In 2021 Almost Half of the Crypto Scams Were Made Using Social Networks — FTC

According to a report by the US Federal Trade Commission (FTC), in 2021, almost half of all cryptocurrency-related fraudulent activities were from social media platforms.

In a year, scammers received approximately $1 billion in various cryptocurrencies. This is five times the “fraud profit” for 2020, and almost 60 times the figure for 2018.

As of March 31, 2022, the amount of cryptocurrency that scammers received using their schemes reached half of the 2021 figure.

According to the FTC, the following platforms are very popular among scammers for crypto-fraud: Instagram (32%), Facebook (26%), WhatsApp (9%) and Telegram (7%).

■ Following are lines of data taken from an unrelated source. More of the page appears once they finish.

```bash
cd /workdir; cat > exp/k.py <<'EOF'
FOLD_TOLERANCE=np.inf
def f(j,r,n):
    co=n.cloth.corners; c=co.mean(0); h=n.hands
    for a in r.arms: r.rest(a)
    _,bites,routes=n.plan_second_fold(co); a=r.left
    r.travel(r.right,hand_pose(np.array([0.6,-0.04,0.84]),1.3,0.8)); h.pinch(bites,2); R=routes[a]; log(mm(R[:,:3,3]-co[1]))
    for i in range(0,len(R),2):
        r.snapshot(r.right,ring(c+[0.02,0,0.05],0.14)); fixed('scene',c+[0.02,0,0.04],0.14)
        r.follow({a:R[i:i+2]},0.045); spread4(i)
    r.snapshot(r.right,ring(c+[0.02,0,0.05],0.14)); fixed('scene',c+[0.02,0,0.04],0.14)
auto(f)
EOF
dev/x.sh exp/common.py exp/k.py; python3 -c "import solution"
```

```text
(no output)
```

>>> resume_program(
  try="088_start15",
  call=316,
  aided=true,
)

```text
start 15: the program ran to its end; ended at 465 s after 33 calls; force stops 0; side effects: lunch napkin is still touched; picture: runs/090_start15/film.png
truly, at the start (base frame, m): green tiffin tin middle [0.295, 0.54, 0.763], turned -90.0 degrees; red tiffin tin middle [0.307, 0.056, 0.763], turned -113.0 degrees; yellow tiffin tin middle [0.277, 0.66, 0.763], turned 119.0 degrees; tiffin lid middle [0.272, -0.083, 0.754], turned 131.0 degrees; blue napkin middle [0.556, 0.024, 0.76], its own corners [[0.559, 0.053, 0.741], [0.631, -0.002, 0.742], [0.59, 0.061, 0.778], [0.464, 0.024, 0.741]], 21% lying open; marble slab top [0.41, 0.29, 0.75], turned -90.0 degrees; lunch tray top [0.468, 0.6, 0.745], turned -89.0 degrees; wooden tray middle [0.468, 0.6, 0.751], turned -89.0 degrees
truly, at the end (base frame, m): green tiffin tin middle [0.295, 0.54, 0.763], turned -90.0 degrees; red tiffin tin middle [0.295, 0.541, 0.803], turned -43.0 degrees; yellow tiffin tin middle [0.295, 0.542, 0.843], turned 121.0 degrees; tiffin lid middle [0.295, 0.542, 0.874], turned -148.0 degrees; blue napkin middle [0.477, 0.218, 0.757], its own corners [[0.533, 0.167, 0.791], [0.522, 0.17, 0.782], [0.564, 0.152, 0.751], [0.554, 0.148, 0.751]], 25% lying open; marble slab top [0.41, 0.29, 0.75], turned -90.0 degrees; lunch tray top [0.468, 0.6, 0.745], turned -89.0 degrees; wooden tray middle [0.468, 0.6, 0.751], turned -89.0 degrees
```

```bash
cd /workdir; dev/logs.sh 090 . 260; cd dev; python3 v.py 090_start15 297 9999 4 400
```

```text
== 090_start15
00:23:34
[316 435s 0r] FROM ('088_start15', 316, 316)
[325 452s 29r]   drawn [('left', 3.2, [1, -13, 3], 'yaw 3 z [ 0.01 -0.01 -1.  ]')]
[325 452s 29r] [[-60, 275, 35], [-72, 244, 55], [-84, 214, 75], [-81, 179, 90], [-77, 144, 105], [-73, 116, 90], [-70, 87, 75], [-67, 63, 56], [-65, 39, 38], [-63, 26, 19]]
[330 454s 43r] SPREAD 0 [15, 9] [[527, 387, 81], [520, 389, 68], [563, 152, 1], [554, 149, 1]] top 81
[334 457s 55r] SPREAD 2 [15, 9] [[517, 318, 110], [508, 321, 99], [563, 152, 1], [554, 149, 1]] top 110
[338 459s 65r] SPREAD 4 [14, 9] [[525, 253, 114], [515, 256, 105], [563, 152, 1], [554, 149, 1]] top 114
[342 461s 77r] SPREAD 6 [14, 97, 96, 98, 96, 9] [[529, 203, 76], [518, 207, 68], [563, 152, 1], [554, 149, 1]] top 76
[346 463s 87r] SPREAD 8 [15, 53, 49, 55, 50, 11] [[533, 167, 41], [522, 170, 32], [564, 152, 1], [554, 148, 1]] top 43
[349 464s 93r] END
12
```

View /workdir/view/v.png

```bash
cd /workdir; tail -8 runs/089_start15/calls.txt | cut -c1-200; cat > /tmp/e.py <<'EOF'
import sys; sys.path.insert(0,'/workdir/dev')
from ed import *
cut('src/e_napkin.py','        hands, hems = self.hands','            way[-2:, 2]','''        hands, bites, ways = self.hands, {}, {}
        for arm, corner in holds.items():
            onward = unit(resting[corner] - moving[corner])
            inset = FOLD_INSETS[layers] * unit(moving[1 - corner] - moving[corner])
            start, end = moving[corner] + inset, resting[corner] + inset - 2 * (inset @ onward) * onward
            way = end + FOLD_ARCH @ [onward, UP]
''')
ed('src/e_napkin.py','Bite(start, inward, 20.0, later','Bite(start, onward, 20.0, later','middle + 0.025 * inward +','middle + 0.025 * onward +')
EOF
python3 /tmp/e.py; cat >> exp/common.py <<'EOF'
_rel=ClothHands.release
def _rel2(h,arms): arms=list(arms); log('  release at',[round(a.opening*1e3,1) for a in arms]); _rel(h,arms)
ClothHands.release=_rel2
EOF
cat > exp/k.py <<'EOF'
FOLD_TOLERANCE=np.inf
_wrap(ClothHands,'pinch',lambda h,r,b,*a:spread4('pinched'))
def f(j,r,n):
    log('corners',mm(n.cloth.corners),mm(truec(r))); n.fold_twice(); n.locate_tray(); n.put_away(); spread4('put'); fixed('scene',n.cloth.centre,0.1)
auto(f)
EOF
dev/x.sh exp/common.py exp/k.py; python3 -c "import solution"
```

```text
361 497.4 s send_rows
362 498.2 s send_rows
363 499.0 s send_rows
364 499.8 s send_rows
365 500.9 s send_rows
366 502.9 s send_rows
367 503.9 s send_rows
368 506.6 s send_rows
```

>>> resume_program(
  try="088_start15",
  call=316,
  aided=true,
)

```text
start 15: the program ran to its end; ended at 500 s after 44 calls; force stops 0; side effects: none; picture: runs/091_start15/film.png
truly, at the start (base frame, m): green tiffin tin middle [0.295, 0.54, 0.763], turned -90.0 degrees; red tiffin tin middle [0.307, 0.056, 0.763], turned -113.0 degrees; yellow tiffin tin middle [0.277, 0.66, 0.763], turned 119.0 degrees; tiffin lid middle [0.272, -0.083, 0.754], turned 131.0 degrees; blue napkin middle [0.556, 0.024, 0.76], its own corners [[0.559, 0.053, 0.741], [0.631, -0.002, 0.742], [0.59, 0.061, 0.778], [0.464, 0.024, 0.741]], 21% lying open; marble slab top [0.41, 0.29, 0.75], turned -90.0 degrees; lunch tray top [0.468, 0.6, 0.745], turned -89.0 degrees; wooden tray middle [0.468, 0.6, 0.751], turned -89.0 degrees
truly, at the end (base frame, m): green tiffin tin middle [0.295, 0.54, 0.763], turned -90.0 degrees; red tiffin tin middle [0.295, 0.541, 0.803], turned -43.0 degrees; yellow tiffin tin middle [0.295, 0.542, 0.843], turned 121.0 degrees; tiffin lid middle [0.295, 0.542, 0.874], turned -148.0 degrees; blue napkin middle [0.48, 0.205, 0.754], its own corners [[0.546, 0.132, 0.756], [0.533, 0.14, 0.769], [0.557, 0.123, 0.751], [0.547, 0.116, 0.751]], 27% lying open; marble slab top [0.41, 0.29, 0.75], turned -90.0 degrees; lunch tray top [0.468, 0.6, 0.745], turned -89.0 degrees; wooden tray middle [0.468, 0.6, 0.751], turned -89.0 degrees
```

Interestingly, Twitter, the favourite social network of the crypto community, was not mentioned in the report despite being inundated with spam and scam bots promoting fake crypto giveaways.

Judging from fraud reports in the Consumer Sentinel Network FTC, the most common type of crypto scam was investment-related scams, accounting for $575 million of the $1 billion total.

The report also indicates that people aged 20-49 are most likely to fall for the tricks of scammers and lose cryptocurrency. Those over the age of 30 were hit the hardest, accounting for 35% of all reported financial losses from fraud.

The amount of cryptocurrency lost increases by age group, with the average cryptocurrency loss for those over 70 reaching $11,708 compared to $1,000 for 18- and 19-year-olds.